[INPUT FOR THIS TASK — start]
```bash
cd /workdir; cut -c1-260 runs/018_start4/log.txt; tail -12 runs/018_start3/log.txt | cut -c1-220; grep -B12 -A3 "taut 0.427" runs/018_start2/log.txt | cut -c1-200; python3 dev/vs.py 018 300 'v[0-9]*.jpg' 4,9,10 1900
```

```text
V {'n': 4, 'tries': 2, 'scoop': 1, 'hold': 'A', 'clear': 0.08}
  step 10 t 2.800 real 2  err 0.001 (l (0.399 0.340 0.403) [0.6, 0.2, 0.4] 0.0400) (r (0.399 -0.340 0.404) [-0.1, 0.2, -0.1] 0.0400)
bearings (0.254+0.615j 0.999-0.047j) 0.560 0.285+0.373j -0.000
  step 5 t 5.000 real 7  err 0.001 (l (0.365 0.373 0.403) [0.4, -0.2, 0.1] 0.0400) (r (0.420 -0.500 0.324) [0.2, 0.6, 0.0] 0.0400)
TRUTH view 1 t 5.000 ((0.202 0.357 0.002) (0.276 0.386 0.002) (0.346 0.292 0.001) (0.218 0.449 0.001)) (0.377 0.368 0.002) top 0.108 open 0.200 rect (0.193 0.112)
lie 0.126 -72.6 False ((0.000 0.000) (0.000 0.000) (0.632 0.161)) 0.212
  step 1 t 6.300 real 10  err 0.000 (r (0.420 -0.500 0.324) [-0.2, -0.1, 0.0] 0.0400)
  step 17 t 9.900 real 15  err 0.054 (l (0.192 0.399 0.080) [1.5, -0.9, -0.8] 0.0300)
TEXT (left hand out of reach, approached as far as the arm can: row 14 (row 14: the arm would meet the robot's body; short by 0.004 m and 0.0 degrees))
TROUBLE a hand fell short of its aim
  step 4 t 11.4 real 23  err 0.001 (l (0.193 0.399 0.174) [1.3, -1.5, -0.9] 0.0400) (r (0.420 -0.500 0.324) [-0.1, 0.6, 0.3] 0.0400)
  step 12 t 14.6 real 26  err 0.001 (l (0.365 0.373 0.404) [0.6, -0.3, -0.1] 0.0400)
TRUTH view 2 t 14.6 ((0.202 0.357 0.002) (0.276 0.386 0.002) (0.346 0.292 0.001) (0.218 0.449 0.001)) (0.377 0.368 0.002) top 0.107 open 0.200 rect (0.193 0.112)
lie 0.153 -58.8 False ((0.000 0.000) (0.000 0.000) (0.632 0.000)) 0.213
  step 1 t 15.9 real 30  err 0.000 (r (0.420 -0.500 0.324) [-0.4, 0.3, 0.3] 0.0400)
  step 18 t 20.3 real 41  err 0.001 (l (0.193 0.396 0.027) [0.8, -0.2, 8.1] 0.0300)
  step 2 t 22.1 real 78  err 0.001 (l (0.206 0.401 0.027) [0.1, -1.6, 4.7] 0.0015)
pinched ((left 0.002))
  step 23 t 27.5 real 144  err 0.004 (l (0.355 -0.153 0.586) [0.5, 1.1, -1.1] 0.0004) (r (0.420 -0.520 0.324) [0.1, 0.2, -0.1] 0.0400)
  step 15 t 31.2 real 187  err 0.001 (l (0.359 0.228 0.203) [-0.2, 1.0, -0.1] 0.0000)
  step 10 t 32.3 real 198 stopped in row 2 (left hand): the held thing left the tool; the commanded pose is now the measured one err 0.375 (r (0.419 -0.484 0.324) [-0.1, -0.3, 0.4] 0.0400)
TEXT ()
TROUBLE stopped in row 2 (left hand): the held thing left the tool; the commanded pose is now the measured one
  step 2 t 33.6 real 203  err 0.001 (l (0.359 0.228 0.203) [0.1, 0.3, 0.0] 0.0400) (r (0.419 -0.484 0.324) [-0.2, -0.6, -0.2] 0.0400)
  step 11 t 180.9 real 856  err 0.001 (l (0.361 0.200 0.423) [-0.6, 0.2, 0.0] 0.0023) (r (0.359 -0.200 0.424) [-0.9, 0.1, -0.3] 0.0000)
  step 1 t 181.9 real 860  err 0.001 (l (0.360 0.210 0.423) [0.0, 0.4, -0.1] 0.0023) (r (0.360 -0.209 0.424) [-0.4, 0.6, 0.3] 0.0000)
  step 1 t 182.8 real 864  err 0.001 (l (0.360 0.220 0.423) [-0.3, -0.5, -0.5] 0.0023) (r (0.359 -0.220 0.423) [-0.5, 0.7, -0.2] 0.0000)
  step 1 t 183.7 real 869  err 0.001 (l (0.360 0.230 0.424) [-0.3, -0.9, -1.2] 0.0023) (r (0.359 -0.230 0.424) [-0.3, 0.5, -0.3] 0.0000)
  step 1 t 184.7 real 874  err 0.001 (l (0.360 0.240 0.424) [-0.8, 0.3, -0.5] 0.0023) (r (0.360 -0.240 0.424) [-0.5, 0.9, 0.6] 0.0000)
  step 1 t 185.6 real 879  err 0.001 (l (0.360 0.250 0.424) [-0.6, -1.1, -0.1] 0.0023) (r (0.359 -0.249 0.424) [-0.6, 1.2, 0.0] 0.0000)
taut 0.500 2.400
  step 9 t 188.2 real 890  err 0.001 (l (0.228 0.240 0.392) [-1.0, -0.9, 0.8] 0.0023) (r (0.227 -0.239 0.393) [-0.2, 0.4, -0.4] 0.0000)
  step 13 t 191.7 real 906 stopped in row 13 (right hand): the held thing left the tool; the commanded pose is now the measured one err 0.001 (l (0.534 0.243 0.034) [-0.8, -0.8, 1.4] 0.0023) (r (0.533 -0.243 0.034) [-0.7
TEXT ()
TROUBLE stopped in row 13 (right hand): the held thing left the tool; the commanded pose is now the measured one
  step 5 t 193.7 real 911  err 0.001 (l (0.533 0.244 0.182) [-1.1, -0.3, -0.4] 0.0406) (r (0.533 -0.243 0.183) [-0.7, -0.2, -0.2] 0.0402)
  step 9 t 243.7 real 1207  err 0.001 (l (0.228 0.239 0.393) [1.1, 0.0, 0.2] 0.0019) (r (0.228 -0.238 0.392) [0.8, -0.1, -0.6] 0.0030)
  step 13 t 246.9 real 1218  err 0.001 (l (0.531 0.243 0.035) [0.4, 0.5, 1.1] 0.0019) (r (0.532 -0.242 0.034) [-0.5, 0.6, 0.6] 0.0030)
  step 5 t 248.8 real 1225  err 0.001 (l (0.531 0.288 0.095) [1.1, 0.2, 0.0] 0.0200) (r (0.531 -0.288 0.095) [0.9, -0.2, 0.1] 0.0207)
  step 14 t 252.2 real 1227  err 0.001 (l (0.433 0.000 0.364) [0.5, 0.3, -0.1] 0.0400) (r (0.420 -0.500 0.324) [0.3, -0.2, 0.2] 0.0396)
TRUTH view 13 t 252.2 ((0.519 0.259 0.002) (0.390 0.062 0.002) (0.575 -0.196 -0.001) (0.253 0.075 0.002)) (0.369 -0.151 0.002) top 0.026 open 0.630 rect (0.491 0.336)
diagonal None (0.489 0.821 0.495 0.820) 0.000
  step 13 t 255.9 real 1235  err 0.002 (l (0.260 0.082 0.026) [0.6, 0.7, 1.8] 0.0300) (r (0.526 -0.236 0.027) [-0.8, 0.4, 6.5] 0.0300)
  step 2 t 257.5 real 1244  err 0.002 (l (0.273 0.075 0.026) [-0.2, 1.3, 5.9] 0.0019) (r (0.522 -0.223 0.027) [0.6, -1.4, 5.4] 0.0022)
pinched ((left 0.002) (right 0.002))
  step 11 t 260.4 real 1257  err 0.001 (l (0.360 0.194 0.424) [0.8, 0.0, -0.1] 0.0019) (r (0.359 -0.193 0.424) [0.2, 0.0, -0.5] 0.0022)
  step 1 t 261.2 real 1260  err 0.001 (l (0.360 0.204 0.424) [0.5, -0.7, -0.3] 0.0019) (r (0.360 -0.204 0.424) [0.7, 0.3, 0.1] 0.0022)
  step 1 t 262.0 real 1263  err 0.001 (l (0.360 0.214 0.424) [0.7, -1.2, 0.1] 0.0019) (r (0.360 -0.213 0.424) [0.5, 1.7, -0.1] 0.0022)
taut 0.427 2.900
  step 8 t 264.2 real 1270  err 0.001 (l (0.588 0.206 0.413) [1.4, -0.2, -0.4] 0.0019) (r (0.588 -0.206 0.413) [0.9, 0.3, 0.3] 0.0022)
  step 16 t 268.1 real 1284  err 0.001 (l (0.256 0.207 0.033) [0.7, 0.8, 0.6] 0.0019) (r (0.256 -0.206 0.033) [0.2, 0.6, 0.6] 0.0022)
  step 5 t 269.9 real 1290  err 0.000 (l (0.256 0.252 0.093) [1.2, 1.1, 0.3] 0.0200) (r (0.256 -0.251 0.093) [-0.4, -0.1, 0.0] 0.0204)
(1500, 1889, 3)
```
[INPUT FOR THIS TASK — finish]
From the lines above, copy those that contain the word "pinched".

pinched ((left 0.002))
pinched ((left 0.002) (right 0.002))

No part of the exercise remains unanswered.